I write journals and articles. Nothing personal. Nothing that could lead them to believe they know me. The only thing that scratches the surface are these notes. But I don’t want to abuse my privacy. I only want a sentence or two, just in case.

The rest I store in my memory palace. There are all of my writings and drawings. Alana has been courteous and offered me books and all pleasantries that no other prisoner have. Yet, the glass and being constantly observed makes me feel like I’m not a prisoner at all.

I gradually forget Will’s voice. It mixes up with my own in my head and I can’t stop it from blurring. He’s still very much alive in me but I can’t help but weep after my loss.

I remain open to new experiences if I were given the opportunity.

*     *     *

I would not have thought of giving myself a different name, especially not one so symbolic. The Great Red Dragon has planted his feet on earth and I suspect it’s only a matter of time now when Jack knocks on Will’s door. Will he agree to return? Will he step in the Dragon’s shoes and come straight to my cell?

I wrote him a letter, warning him against returning to the dark side. Although I miss him enormously, I would not be able to watch him struggle with his demons and not having me close. It’s both selfish and selfless.

Madness is waiting for him, ready to be embraced, but will he accept it?

*     *     *

Strange. Time possesses the feature of only going forward. As much as I wish to reverse it, the method has not been invented. Yet, there he was. In front of my eyes again, after three years.

And time seemed to stop. It seemed to have stopped when we split that day in his house. He has not changed that much. His hair was neatly combed, the stubble remained untouched.
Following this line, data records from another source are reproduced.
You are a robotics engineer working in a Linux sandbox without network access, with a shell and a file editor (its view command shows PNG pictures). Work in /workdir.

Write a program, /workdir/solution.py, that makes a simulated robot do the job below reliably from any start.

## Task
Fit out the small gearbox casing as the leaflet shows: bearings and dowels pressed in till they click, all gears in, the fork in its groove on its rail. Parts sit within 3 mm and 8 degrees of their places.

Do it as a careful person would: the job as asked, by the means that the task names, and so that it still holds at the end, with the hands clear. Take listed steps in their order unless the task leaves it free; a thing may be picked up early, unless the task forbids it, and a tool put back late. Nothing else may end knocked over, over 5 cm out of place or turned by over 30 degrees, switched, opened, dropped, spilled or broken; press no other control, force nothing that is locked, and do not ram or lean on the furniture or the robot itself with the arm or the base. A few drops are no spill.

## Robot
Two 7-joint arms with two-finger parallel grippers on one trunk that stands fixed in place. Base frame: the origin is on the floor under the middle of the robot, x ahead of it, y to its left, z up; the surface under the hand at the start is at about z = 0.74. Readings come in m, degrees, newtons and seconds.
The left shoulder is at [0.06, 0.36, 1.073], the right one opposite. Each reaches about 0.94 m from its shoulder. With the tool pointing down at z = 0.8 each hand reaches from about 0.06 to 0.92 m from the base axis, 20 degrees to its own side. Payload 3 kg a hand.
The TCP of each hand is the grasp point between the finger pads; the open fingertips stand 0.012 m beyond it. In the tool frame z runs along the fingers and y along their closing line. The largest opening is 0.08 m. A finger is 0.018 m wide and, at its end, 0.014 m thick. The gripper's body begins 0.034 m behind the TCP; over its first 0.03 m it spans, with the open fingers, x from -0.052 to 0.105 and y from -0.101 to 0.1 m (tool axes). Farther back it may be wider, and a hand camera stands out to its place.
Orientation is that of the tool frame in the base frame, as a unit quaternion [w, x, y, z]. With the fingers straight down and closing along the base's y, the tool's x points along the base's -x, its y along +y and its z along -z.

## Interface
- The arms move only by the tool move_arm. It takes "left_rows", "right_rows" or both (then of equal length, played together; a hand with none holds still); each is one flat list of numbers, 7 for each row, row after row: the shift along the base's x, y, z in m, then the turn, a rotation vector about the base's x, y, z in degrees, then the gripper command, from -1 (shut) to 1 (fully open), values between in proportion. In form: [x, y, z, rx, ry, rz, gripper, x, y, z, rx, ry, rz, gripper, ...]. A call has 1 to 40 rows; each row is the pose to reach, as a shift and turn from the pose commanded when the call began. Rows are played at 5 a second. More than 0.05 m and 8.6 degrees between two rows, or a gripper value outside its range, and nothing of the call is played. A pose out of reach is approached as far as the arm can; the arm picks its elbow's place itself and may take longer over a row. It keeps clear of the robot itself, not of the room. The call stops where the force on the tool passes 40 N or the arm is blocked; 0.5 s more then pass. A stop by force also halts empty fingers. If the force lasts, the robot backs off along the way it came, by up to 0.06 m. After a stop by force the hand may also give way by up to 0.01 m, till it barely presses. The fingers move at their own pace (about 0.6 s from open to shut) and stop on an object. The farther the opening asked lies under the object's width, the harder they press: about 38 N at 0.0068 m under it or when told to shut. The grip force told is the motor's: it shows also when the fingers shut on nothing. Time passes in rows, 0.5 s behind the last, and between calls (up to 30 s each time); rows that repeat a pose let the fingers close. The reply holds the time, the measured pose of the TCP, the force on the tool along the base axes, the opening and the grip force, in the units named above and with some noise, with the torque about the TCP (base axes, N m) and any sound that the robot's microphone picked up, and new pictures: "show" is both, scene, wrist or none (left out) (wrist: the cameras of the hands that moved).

His whole person frozen in time and space. Just as I remembered him.

The sample of his voice has to suffice to let me recover all the words we’ve ever exchanged.

He was standing on the other side of the glass, engulfed in the dark. I couldn’t see him clearly but I know that with time, as he keeps visiting me, I will recover his image. With me he is complete. Or rather, with him I am complete.

*     *     *

I knew Alana would not be pleased. I knew she would not go for any compromises. So I had to be quick and smart. This one piece of paper and the one pencil have to be enough. Though the comfort of my cell has decreased, I managed to save this one piece. Now I have to hold on to it. As I have to hold on to the sound of Will’s voice.

*     *     *

Boredom was what kept killing me in this cell until the Dragon appeared. Now, with Jack, Alana, Frederick and Will returning to me I am needed again. I am valuable for their plan. I am valuable to the Dragon.

They believe I do what I do for my own purpose, for tickling my own ego, for amusement. All true and nothing true.

I expect a moment when they will want to use me to their advantage with no prospect for me to stay alive and well. I will not reject them, as they once rejected me. If only I were offered one more time with Will. If only we could turn it to our advantage.

They all believe they have it under control. But they had it under control once. I let them believe they were in control of what was happening. And it all led to this.

*     *     *

It’s settled. Will has asked me to be the bait. The cunning boy I admire showed himself. Pure and with a grin of the devil himself. He reminds me of Dorian Gray. His innocent face does not reveal the true colours of his soul. He has not got sins written all over his face.

Wrong. He wears the scar I gave him. He does not seem to be in any way offended by it. Quite the opposite – he wears it with pride. Is he proud of having survived me or is he proud of being marked by me? After all, this is a sign of belonging.

We could not be more equal, with scars and memories imprinted on our bodies and minds. We could not be more connected.